Indeed, there ought to be more grant making to build power in support of a shared agenda about government, but so far only a small cadre of right-wing donors see it that way.

For at least two decades, progressive thinkers have urged grant makers to examine the success of conservatives and use it as a guide to their own grant making.

Sally Covington, a researcher at the National Committee for Responsive Philanthropy, had support from a few small foundations in 1997 and wrote a report showing the way conservative strategists had directed their money over three decades, calling it “an extraordinary effort to reshape politics and public-policy priorities at the national, state, and local level.”

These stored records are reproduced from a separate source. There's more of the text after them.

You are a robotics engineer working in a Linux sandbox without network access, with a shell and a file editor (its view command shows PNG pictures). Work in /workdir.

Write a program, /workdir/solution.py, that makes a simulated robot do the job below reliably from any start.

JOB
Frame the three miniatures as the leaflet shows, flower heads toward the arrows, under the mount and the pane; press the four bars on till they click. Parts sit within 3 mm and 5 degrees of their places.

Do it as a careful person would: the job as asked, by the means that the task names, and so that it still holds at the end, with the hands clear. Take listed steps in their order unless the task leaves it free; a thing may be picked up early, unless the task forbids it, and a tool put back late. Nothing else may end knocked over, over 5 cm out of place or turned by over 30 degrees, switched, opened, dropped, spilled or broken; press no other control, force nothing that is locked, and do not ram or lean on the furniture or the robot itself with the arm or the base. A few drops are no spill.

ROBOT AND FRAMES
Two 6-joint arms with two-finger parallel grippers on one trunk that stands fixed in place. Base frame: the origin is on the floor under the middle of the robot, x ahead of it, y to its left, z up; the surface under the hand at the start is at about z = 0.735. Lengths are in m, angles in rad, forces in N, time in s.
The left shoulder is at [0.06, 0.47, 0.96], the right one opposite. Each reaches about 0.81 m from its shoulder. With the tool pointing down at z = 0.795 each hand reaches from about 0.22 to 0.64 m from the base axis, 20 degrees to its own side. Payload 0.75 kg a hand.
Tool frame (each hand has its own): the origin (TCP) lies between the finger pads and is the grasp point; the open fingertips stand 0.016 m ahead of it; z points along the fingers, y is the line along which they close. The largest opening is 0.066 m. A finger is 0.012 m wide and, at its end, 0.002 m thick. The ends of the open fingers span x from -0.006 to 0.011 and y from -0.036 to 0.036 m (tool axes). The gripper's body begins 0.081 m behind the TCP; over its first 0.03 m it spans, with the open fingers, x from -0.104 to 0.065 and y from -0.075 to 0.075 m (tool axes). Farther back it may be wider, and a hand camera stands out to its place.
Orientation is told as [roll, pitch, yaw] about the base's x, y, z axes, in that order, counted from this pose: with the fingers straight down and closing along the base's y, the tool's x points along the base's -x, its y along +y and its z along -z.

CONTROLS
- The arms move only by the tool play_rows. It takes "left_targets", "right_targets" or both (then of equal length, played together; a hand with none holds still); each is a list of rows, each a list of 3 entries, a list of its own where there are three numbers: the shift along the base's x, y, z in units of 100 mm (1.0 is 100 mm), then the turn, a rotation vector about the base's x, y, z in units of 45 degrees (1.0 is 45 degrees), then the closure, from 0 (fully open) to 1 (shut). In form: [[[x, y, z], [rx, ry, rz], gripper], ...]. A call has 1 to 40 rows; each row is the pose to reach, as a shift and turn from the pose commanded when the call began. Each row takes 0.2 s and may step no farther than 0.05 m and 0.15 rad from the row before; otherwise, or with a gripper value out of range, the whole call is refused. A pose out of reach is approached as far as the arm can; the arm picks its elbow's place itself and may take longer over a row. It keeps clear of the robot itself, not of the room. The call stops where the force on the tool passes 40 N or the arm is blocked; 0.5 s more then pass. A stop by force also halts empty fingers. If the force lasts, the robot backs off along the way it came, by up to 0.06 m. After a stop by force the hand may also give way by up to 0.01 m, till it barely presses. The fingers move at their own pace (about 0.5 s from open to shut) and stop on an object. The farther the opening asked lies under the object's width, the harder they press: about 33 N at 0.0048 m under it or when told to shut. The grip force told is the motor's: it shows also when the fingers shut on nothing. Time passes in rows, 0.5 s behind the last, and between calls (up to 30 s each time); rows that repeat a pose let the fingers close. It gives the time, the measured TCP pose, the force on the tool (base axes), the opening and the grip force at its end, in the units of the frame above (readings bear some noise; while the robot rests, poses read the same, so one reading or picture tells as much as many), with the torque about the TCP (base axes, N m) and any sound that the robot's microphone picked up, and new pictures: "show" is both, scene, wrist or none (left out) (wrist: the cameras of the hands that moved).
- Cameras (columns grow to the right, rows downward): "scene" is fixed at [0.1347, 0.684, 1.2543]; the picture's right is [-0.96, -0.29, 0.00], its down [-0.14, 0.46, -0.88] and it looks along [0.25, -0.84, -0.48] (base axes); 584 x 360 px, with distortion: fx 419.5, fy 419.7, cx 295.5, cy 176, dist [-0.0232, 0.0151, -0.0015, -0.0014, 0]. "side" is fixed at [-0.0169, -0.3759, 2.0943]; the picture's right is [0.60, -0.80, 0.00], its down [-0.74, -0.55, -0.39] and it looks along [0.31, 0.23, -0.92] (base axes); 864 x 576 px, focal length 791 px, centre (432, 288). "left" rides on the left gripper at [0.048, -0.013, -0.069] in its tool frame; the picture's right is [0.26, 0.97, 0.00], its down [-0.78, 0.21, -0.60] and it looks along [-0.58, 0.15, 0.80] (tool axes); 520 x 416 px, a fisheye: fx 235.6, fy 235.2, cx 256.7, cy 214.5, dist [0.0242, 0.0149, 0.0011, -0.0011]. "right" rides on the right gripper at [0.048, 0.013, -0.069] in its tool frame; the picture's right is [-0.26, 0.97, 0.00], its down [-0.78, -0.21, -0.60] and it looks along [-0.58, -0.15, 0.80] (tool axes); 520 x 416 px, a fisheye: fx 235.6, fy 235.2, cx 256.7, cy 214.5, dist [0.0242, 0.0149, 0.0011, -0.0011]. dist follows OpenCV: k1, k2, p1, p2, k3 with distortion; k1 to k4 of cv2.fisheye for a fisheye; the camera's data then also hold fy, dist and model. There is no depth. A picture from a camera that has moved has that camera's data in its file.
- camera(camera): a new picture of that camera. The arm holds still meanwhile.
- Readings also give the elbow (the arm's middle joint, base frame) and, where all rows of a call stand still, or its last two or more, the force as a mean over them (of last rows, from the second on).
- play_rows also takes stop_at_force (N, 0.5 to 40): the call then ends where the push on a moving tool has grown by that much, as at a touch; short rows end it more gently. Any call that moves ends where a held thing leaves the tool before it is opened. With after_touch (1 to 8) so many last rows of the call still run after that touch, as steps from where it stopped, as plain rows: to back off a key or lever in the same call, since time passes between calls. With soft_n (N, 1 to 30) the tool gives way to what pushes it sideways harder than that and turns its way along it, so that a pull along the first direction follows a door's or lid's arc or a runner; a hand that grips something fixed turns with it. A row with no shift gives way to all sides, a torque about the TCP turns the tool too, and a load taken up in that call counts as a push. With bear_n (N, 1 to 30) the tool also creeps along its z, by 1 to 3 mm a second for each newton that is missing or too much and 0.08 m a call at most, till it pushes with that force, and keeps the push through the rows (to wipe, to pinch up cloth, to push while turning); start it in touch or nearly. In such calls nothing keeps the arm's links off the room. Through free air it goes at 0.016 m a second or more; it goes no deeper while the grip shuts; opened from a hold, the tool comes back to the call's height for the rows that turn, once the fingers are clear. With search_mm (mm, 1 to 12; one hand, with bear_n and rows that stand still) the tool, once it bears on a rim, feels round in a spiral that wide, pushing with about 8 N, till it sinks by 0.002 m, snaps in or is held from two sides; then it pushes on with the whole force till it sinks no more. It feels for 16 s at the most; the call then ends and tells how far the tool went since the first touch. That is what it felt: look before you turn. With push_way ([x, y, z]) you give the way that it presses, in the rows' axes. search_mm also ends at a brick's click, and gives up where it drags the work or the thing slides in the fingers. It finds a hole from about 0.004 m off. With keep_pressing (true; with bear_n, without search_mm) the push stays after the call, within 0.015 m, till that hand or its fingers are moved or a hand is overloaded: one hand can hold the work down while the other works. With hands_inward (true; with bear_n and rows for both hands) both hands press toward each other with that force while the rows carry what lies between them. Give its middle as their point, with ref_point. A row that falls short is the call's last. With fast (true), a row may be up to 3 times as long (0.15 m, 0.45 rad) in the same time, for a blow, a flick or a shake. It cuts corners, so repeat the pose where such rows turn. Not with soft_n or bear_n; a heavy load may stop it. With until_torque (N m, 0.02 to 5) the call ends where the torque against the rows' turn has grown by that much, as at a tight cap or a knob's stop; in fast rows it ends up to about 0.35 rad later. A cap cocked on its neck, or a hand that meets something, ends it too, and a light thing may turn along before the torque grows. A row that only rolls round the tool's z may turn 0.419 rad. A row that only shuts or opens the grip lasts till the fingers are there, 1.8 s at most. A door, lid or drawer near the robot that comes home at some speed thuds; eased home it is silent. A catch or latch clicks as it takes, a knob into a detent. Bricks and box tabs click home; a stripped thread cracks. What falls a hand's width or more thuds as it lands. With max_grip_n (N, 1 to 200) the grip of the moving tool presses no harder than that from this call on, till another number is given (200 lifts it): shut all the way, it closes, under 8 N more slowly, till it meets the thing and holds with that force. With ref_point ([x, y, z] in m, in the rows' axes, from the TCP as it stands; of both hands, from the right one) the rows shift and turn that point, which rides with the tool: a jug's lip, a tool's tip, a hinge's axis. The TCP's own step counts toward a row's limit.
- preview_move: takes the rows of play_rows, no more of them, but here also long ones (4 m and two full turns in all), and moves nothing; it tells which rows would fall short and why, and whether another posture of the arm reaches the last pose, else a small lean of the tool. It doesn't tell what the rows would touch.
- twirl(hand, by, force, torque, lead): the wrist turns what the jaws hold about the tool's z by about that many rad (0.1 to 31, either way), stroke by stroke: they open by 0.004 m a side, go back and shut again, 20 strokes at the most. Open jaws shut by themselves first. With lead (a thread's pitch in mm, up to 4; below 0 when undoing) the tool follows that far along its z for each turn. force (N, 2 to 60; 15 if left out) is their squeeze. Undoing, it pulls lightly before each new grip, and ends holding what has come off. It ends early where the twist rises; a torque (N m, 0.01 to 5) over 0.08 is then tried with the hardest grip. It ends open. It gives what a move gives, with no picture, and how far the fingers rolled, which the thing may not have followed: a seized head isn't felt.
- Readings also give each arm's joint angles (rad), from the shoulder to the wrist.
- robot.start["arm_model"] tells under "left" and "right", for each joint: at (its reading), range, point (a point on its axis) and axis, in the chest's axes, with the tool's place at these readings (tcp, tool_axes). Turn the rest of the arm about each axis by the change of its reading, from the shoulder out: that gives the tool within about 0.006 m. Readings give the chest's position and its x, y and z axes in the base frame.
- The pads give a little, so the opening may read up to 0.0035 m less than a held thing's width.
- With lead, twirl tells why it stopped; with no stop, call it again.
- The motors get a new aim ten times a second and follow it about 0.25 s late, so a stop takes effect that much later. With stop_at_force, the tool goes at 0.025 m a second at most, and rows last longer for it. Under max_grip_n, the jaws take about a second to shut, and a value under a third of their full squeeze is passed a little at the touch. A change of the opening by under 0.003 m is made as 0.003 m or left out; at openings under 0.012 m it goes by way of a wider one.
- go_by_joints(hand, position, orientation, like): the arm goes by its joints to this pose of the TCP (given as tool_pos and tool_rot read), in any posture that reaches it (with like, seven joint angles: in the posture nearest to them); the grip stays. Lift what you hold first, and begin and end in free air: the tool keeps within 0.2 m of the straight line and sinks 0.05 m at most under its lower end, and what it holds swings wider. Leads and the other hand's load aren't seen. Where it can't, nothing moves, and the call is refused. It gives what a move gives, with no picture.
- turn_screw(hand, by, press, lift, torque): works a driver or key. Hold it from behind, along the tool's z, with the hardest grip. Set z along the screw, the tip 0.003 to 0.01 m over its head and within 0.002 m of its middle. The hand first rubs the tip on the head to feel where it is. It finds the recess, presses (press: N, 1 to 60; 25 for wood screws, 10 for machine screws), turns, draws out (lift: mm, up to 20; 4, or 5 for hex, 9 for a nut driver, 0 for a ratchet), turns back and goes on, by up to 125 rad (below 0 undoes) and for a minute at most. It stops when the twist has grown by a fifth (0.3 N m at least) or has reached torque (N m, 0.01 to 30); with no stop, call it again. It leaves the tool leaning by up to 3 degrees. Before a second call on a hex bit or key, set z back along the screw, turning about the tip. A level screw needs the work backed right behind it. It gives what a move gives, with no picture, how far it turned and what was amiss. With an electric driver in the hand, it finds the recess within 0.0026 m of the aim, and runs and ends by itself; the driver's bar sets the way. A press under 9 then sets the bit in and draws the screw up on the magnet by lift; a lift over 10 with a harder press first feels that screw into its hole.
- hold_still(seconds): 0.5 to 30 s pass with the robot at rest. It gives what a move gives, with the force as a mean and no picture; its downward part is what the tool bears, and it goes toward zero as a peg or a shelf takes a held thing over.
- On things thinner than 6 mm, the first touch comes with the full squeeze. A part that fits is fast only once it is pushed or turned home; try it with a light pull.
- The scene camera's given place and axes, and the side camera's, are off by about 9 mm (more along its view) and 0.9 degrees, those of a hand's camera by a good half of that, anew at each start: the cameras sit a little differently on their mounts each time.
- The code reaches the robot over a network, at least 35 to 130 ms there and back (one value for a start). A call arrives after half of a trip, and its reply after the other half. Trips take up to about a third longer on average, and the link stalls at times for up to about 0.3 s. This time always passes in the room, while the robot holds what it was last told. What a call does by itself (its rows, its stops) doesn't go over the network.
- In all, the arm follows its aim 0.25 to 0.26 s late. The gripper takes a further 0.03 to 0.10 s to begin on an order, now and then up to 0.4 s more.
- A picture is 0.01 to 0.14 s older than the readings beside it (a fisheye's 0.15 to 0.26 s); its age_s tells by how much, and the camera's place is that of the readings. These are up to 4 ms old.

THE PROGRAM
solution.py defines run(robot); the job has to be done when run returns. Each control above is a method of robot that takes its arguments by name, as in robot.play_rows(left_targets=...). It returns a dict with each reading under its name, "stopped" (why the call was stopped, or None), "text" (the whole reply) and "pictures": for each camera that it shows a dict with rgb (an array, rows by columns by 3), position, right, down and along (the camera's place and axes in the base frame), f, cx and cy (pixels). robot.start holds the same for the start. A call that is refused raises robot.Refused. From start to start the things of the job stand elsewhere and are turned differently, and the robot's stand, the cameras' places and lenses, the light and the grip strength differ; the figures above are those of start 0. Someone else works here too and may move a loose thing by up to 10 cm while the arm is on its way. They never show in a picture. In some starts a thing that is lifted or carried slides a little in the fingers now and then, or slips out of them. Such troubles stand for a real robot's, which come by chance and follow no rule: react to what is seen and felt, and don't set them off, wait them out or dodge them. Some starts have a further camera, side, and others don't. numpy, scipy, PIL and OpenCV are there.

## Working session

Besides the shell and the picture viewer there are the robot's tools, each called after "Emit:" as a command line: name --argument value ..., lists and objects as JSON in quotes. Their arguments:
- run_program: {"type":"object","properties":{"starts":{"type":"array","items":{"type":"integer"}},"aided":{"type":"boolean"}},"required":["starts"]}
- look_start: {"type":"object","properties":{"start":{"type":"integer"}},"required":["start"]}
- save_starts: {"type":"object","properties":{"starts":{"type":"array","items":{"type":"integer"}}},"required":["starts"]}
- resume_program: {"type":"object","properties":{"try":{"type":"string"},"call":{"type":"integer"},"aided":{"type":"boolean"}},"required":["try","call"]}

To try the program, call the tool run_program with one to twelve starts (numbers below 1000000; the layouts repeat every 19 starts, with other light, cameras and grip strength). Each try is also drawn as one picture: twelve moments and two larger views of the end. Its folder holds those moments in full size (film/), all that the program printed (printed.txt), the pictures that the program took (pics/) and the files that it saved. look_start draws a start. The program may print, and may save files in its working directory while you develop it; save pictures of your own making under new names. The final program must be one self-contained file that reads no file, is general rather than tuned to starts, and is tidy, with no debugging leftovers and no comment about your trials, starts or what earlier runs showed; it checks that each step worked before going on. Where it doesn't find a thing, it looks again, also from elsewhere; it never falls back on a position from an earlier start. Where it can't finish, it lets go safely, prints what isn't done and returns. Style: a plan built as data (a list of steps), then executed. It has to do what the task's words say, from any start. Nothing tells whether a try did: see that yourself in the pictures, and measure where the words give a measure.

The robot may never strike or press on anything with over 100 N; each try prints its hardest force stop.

That unabashedly political strategy shaped the grant-making patterns of about a dozen foundations working to shrink the size and authority of government, to roll back regulations and public safeguards, and to cut public spending, especially for the needy. Their single-minded objective was to extend the number and power of extreme conservatives. And as we know today, they were successful.


Their grant making was guided by a commitment to strengthen and sustain a coordinated network of conservative organizations, and then trusting them to make program decisions without grant-maker interference.

They also used their money to develop ideas for conservative and increasingly extreme public policies and to create marketing, media, and other communications efforts to build public support for those ideas. And they poured grants and attention into nonprofits that worked to identify and orient, educate, and train existing and new conservative leaders; and to organize and fuel local and regional groups, as well as national entities, to advance their agendas.

Over the long haul, that is a formula to expand and exercise power.

Now, grant makers aligned with the American mainstream and the left need to move quickly to adopt the grant-making approaches that have made the Tea Party so strong.

Foundations must take corrective responsibility, through their grant making, for the lack of a true counterpart to the conservatives. It’s time to forge a common agenda and develop the power to advance it.


If moderate and liberal foundations are willing to learn the lessons taught by the successful strategy of their right-wing colleagues, if they are willing to talk about political power in a coherent and honest way, they can find a way to build a movement that brings more power to the political center.

And there is much grant making that can be done within the legal and regulatory strictures on foundations and the charities they support.

The conservative Koch brothers and their foundations have proven that in building the Tea Party, although they seem recently to have crossed the line and have had to admit that in their extreme zeal they operated improperly by not disclosing more than $15-million funneled to referendum battles in California.

Beyond Koch and other conservative foundations, it’s long been known that philanthropic support for efforts to influence policy and build grass-roots efforts to rally for change can provide a major return (one research study found a yield of $115 for every $1 so invested). But building power requires more than what most moderate and liberal foundations do today: support the development of (often technocratic) policy ideas and even fleeting campaigns to promote them.

What is needed is for foundations, with the help of progressive thinkers, to develop a common vision of the role of government, one countervailing that of extreme conservatives.


They need to come to an understanding of the grant making necessary to build enduring institutions and infrastructure that helps people—especially those without it—to organize and to build power in support of such an agenda. Without that strategy, we will continue to cycle through destructive crises that in and of themselves serve conservatives’ purposes.

Both the immediate battles over the budget and the deficit and the long-term political health of our democracy and our people require much broader foundation action now. Philanthropy needs to get serious about building people’s power. Foundations need to just do it.